Set on the fringes of the cut-throat corporate world, it takes us deep into the interiors of the rundown sales office, across the street from the Chinese restaurant.

Glengarry Glen Ross

We have all spent time cursing the eternally infuriating salesman. Selling things we don’t ever seem to need or want. Always calling at the most inopportune of moments. Based on David Mamet’s acclaimed play, Glengarry Glen Ross tells the story of four middle-aged men, who are proud members of this despised breed, over the course of one long night and the following morning. Working for a real estate firm, they spend their days on the phone, enticing prospects with promises of once in a lifetime investment opportunities. Voices all smooth and friendly, introducing variations into the endlessly rehearsed and repeated pitch, trying to secure a sit.
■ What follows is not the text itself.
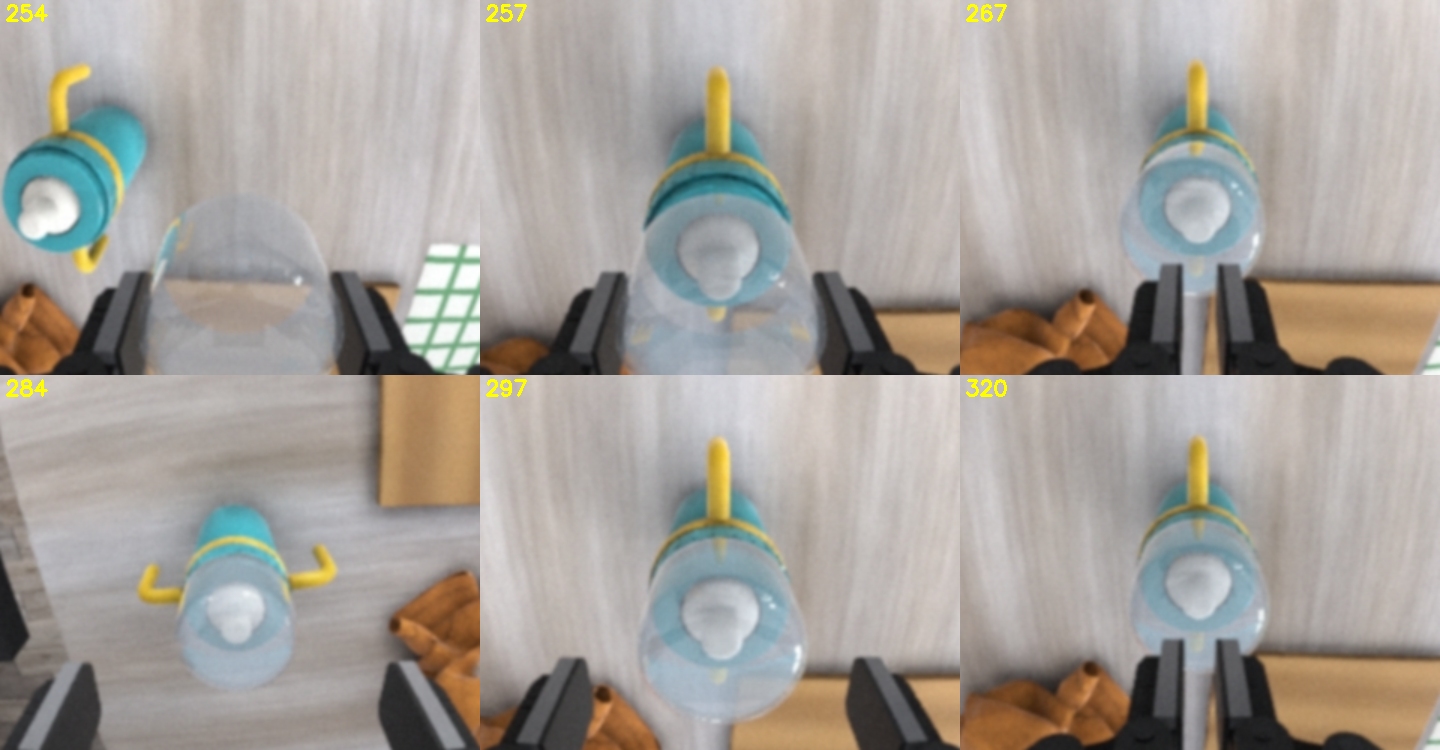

Searching for that elusive close.

Blake, the bigshot from downtown head-office, with the 80,000 dollar BMW, is here to unveil the latest motivational plan designed by the higher-ups. A sales contest. Blake dangles the new premium Glengarry leads under the noses of the hungry salesmen before announcing that those would go only to the closers. The obvious objective is to drive these men, already reaching the end of their tethers, beyond the edge. Deliver or be fucked.

Glengarry Glen Ross

Shelly “the machine” Levene, an old-timer, a former star salesman, doesn’t appear to have lost his touch. He has all the tricks of the trade at his fingertips. But lady luck has left him in the lurch for sure. Each time he puts the phone down with a gesture of dejected weariness, he waits for a moment or two to muster up enough ‘cheer’, before he dials up the next useless lead. Dave Moss is also tired of the routine failures and humiliation. And he’s angry. Enough to think of extreme measures. But also shrewd enough to keep himself out of the line of fire. Ricky Roma is the reigning king of the house. He’s on a hot sales streak, variously attributed to talent, slice of luck or brass balls. Finally Williamson, their manager. Hated by the salesmen as the pansy corporate boy, prefers to play by the book, his favorite line being, “I don’t make the rules”.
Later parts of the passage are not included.